5)As we had the Human Genome Project, we need a Human Systems Project. The NIGMS is forming national centers for Systems Biology. We need to move on something wider and multi-centered with set protocols and common language. Don’t close it down to the privileged institutions. Open the effort to all Universities around the world by making data available from a National Systems Project where protocols, cell types, and systems can be better defined.
It would be great to see some more serious dialog out there, instead of rushing to see who can get the most money the fastest with the most faculty on board. We’ve got to make sure that we don’t make people bitter with promises of too much, too soon. If Systems Biology is going to transform biology as we know it, it can’t lose the confidence of the decision-makers.
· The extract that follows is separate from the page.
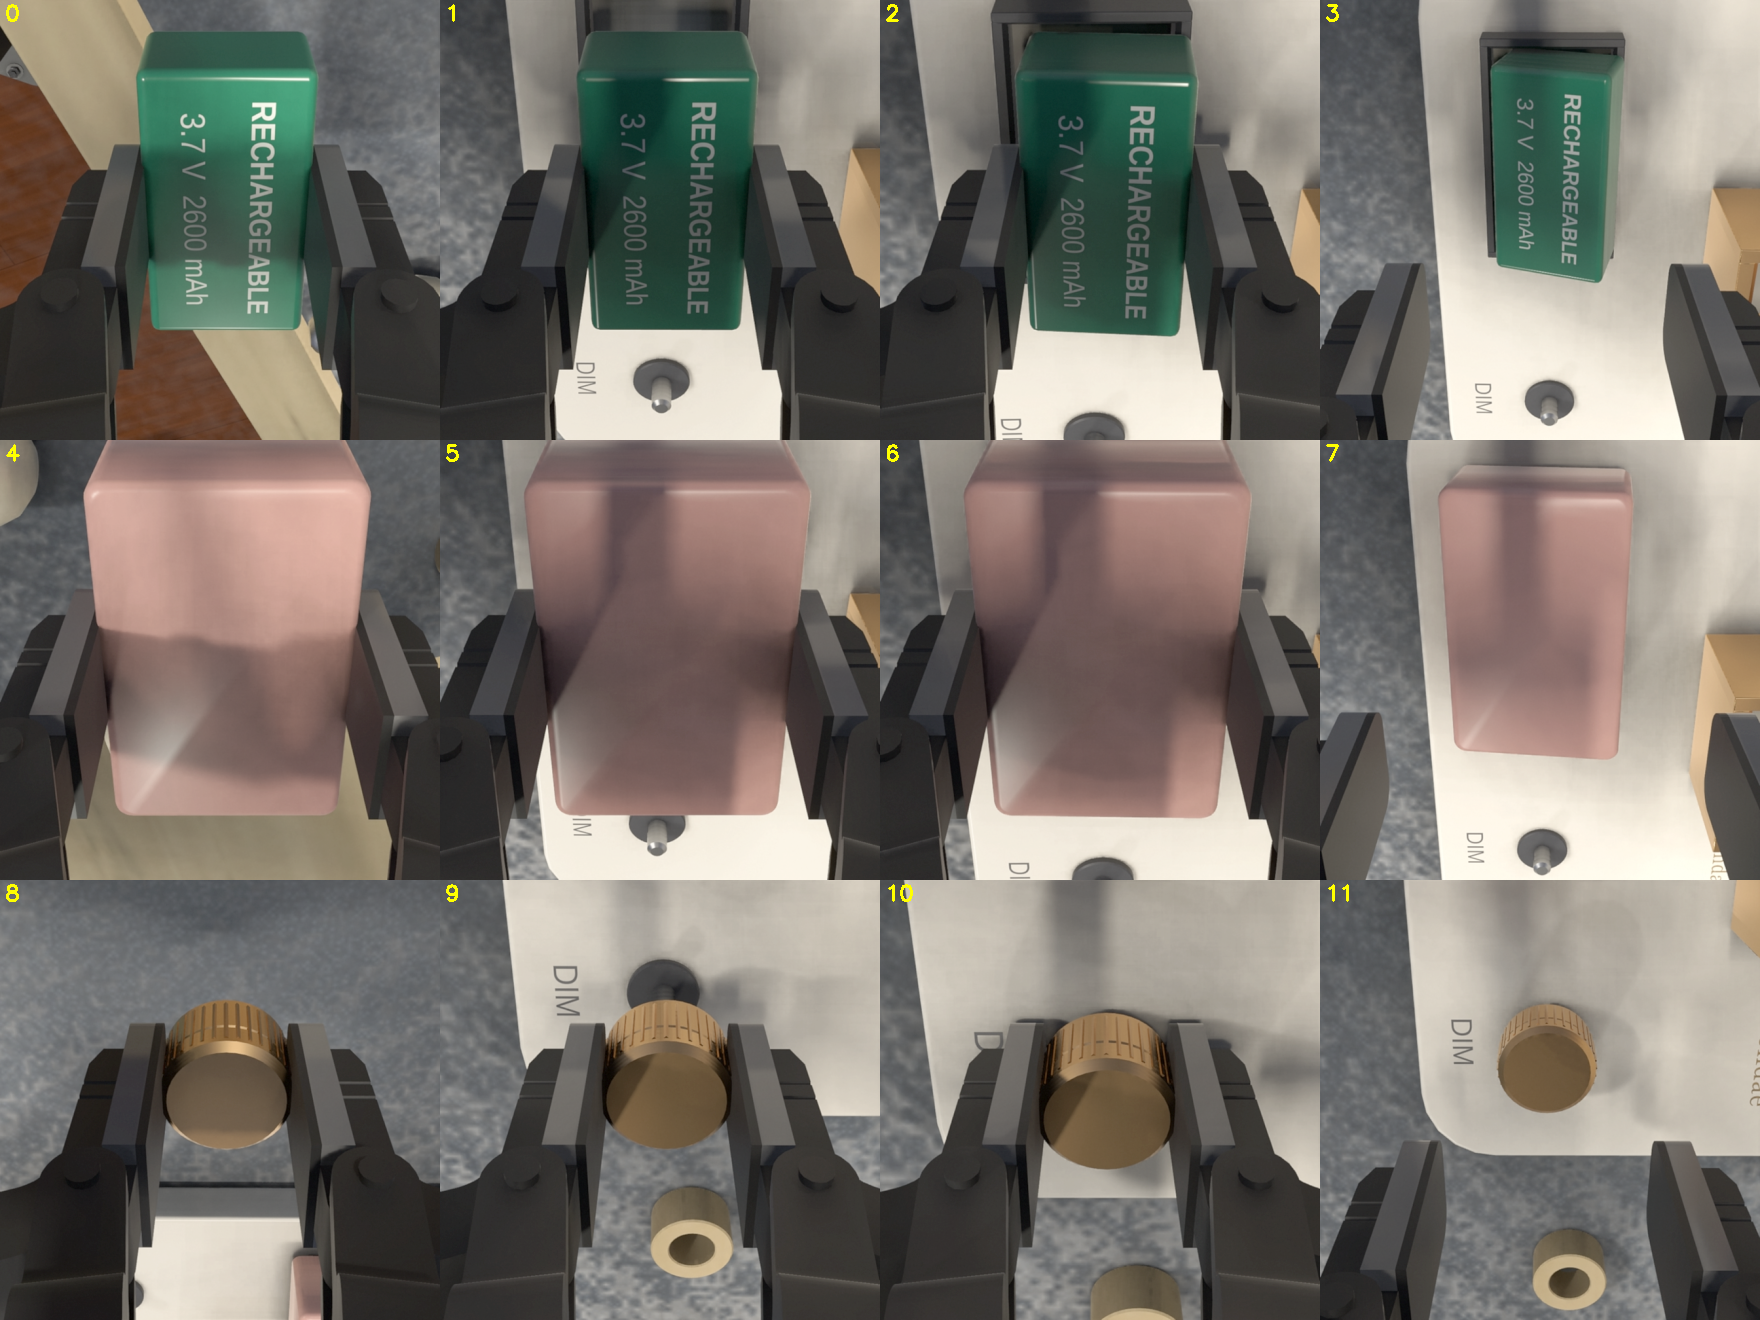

I just have a comment regarding the accuracy/noise of high-throughput methods. Trying to scale up and automatize an experimental method tends to decrease the noise not the other way around. I wounder how many times in different labs around the world people discard say one or two western blots because it did not fit very well for some reason with their expectation. Small scale experimental work tends to be held to a higher standard but it is generally not benchmarked. High-throughput methods on the other hand have always some kind of accuracy measure attached and method development always tries to improve this with each generation. The best example of this is genome sequencing but other high-throuput methods are following similar trends.
How to get from the data to biological insight is a different story.